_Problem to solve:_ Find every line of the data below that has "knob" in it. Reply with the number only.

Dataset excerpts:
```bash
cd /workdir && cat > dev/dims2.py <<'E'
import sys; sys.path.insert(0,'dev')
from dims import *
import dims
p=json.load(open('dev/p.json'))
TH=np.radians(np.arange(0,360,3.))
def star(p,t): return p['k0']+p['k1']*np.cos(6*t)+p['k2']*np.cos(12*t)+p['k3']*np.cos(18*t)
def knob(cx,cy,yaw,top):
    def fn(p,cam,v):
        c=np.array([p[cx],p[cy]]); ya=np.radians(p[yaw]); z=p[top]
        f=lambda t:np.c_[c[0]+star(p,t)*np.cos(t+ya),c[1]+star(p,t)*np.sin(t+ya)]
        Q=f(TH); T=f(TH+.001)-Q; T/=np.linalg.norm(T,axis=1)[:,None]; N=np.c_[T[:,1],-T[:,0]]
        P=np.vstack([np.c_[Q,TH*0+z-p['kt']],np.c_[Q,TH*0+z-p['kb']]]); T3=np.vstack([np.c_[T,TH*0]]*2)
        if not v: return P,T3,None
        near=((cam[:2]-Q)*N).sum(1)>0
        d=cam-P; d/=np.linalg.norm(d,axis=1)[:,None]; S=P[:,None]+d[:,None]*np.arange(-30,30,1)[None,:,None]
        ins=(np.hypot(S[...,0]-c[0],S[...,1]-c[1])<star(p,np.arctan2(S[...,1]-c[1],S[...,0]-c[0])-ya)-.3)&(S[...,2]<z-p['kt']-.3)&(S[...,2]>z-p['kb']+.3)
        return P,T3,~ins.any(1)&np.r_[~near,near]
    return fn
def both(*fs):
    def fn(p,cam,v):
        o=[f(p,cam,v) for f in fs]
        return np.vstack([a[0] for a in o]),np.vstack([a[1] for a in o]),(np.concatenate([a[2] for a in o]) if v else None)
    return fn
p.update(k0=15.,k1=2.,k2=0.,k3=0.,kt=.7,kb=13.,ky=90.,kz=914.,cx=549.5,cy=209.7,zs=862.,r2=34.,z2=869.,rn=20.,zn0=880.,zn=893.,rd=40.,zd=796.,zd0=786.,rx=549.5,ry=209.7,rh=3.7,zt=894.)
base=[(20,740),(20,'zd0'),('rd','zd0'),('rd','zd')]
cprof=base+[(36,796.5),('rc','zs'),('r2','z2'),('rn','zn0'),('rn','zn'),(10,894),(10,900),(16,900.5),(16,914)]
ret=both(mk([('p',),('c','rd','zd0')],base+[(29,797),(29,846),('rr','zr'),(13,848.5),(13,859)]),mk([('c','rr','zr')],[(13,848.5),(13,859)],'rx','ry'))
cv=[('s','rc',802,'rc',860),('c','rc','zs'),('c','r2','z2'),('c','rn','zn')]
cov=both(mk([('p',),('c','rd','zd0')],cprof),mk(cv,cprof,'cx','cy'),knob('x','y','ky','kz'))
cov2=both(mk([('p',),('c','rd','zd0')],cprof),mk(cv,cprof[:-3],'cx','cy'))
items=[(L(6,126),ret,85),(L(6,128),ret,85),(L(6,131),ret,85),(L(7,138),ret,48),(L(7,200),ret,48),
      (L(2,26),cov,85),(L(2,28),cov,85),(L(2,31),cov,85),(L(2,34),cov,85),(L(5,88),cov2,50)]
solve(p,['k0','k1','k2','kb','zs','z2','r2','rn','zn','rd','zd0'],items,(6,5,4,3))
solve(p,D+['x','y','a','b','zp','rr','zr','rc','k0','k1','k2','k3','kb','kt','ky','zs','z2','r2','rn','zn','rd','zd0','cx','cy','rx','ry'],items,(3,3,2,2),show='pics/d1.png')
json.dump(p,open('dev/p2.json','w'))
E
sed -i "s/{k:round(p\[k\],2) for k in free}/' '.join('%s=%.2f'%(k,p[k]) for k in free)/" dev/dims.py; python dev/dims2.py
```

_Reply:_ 2